La coordination entre le gouvernement RD-congolais et la Mission de l’organisation des Nations unies pour la stabilisation en RD-Congo -MONUSCO- entre dans une phase active au sujet de l’Est du pays. La Première ministre, Judith Suminwa, a présidé, mercredi 16 septembre 2026 à Kinshasa, une séance d’information avec la délégation de la mission onusienne conduite par son chef, James Swan, représentant spécial du Secrétaire général de l’ONU en RD-Congo. Autour de la cheffe du gouvernement, plusieurs membres de l’exécutif national, dont le vice-Premier ministre en charge de l’Intérieur, Jacquemain Shabani, ainsi que de hauts responsables des services de sécurité.
Au menu des échanges: le prochain déploiement de la MONUSCO au Sud-Kivu, l’état d’avancement du processus de paix de Doha et le fonctionnement du mécanisme conjoint élargi de vérification du cessez-le-feu. Cette rencontre s’inscrit dans la série de consultations régulières entre Kinshasa et les Nations unies, dans un contexte sécuritaire toujours volatile dans les Kivu. Ces derniers jours, James Swan a multiplié les contacts avec les autorités RD-congolaises pour faire le point sur le suivi du cessez-le-feu. A l’issue de la réunion, le chef de la MONUSCO s’est voulu rassurant sur l’engagement de la mission.
«Nos discussions aujourd’hui ont porté sur l’appui que la mission onusienne apporte au processus de paix en cours», a déclaré James Swan à la presse. Il a cité notamment la mise en œuvre du cessez-le-feu dans le cadre du processus de Doha et le mécanisme conjoint élargi de vérification. Le diplomate onusien a également rappelé l’appui de la MONUSCO au volet désarmement, démobilisation et réintégration des groupes armés étrangers, en particulier les FDLR, assurant que la mission continuera à mobiliser son appui technique, logistique et sécuritaire conformément à son mandat.
De son côté, le gouvernement Suminwa, qui entend disposer d’une lecture précise des enjeux avant tout redéploiement, dit avoir obtenu des garanties. «Nous avons reçu un exposé et des explications des Nations unies qui rassurent sur l’évolution du processus et l’effectivité de la mise en œuvre du mécanisme de vérification», a affirmé le VPM Jacquemain Shabani.
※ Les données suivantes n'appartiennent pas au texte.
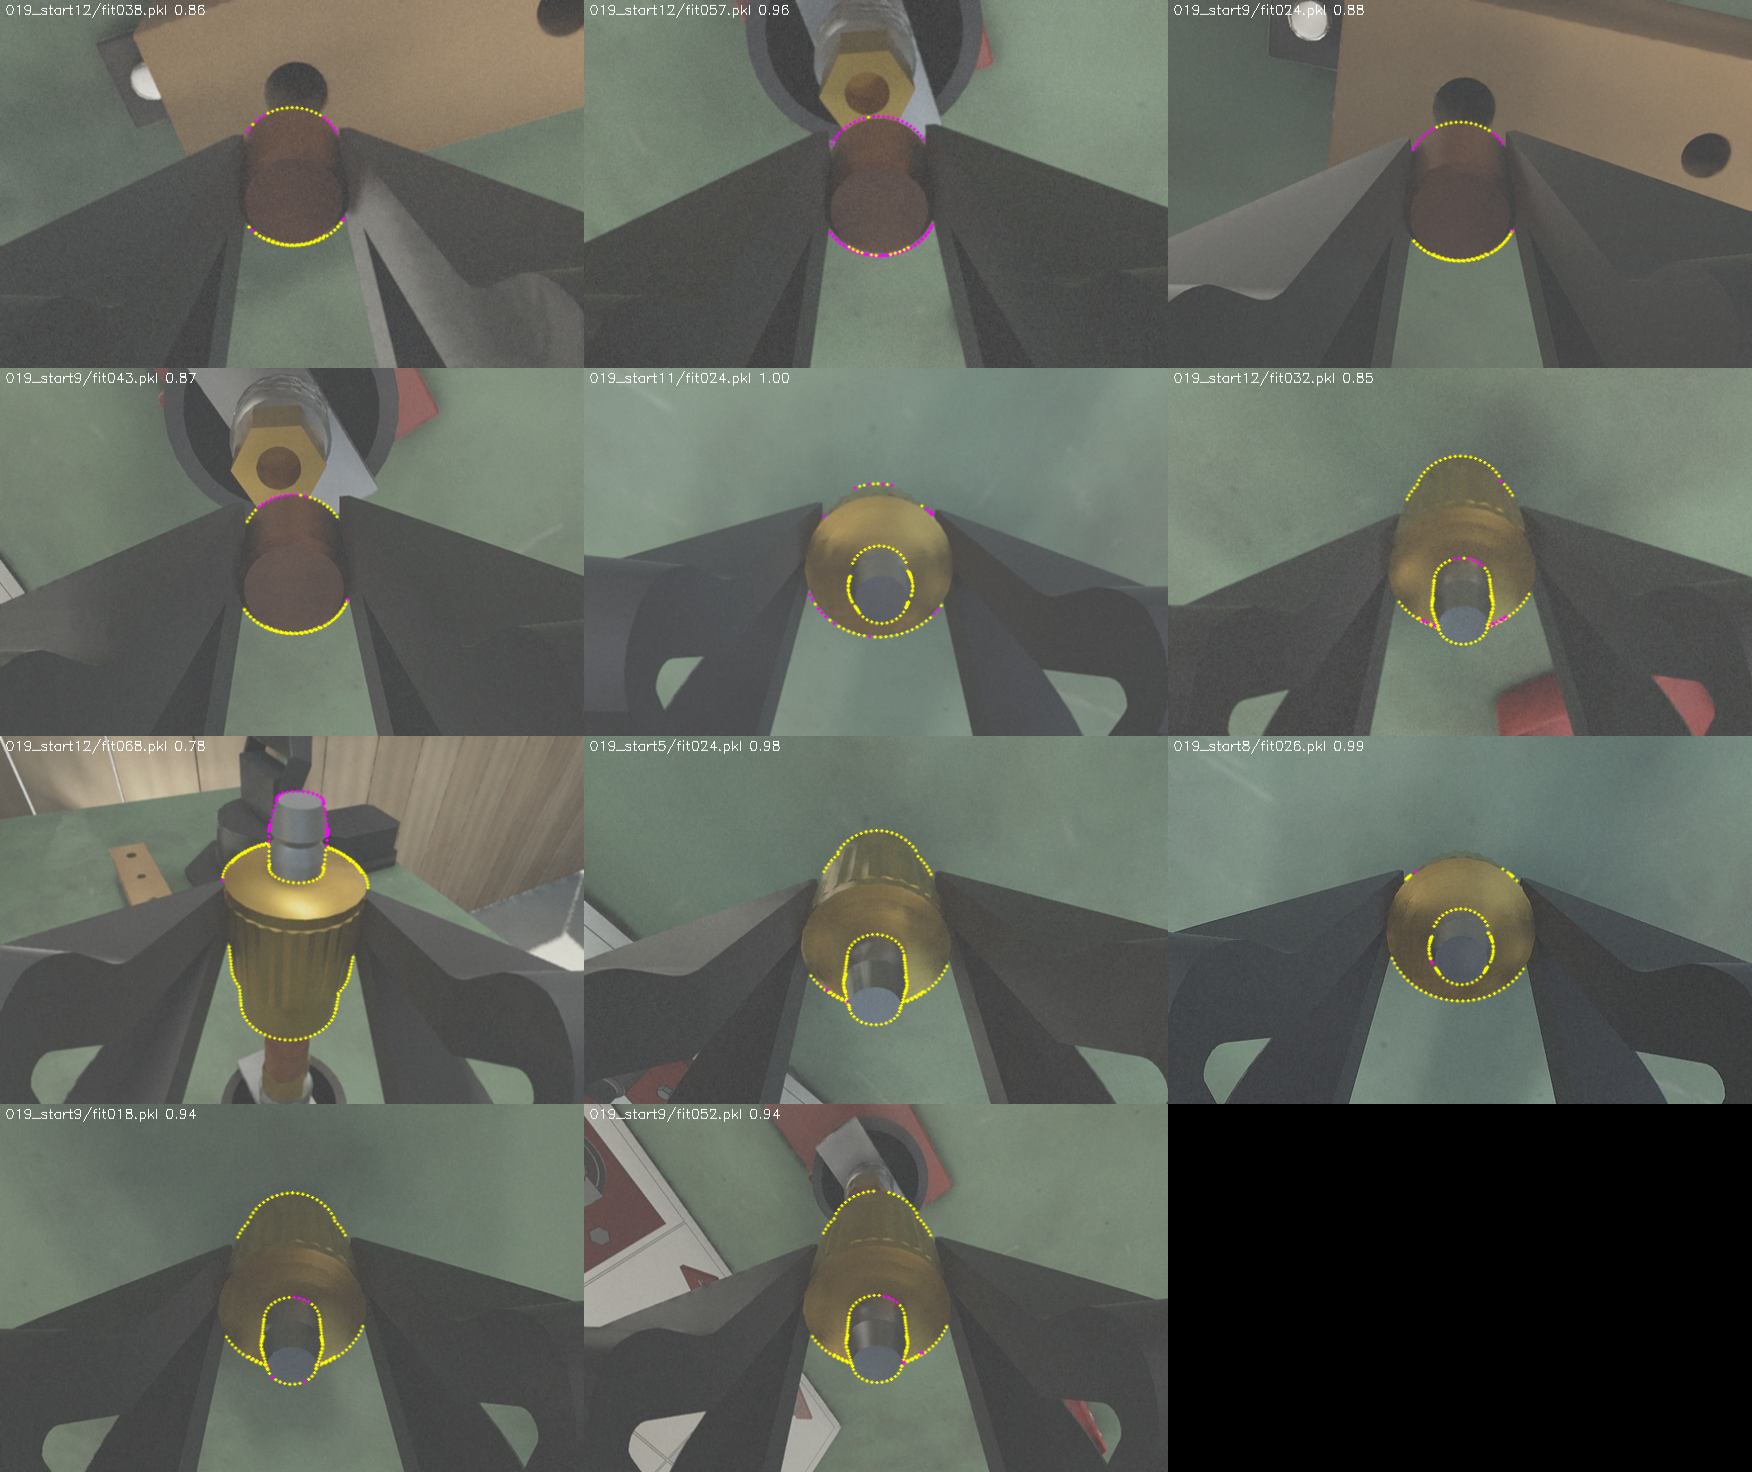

Selon lui, les échanges ont également porté sur l’implication de la MONUSCO dans la mise en œuvre de l’Accord de paix de Washington et de la Déclaration de principes de Doha.
À ses yeux, les questions soulevées par la Première ministre ont permis d’obtenir des précisions sur les prochaines étapes opérationnelles. Tout en précisant que les équipes d’experts RD-congolaises et celles de la MONUSCO vont poursuivre leur travail technique pour baliser le terrain. «Dans un avenir assez proche, nous allons ensemble constater le déploiement effectif de tous ces effectifs qui vont consolider le processus de paix», a-t-il conclu. Cette coordination intervient au moment où la MONUSCO insiste sur la nécessité de renforcer les capacités opérationnelles, logistiques et matérielles du mécanisme de vérification du cessez-le-feu, considéré comme la pierre angulaire pour rendre effectifs les engagements pris à Doha et à Washington.